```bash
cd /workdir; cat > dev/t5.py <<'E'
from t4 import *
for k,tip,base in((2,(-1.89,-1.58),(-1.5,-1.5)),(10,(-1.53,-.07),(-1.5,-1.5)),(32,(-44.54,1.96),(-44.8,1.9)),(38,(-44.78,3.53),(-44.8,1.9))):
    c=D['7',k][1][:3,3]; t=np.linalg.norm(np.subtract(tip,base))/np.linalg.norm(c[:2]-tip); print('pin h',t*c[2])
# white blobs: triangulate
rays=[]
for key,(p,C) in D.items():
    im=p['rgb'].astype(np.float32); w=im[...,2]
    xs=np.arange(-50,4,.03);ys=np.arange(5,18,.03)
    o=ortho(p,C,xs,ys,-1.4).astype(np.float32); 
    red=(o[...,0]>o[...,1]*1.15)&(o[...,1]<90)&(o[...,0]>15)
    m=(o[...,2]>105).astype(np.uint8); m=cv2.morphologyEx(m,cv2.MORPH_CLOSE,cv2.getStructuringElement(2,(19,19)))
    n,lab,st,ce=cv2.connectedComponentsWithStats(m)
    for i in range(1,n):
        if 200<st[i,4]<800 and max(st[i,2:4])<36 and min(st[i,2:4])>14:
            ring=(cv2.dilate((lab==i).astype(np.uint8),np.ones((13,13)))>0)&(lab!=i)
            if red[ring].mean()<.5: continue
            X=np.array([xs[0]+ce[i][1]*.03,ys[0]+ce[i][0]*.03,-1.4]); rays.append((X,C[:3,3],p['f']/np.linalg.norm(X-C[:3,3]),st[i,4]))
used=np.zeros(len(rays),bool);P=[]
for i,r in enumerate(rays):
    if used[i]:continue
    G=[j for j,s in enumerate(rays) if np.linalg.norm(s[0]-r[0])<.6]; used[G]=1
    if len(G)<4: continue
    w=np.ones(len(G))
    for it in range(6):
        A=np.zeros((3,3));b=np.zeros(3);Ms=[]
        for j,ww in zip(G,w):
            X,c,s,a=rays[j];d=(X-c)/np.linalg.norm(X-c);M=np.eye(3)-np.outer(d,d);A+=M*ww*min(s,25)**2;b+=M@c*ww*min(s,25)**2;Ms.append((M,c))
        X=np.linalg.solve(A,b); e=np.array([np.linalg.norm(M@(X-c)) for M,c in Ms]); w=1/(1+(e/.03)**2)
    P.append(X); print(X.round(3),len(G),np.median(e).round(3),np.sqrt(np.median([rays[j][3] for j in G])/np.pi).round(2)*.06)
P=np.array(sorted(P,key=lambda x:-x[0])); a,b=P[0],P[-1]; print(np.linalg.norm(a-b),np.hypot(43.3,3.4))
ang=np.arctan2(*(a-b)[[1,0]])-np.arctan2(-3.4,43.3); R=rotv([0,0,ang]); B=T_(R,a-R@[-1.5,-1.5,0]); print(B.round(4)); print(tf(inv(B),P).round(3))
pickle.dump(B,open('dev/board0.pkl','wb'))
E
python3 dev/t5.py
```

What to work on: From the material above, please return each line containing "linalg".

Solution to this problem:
    c=D['7',k][1][:3,3]; t=np.linalg.norm(np.subtract(tip,base))/np.linalg.norm(c[:2]-tip); print('pin h',t*c[2])
            X=np.array([xs[0]+ce[i][1]*.03,ys[0]+ce[i][0]*.03,-1.4]); rays.append((X,C[:3,3],p['f']/np.linalg.norm(X-C[:3,3]),st[i,4]))
    G=[j for j,s in enumerate(rays) if np.linalg.norm(s[0]-r[0])<.6]; used[G]=1
            X,c,s,a=rays[j];d=(X-c)/np.linalg.norm(X-c);M=np.eye(3)-np.outer(d,d);A+=M*ww*min(s,25)**2;b+=M@c*ww*min(s,25)**2;Ms.append((M,c))
        X=np.linalg.solve(A,b); e=np.array([np.linalg.norm(M@(X-c)) for M,c in Ms]); w=1/(1+(e/.03)**2)
P=np.array(sorted(P,key=lambda x:-x[0])); a,b=P[0],P[-1]; print(np.linalg.norm(a-b),np.hypot(43.3,3.4))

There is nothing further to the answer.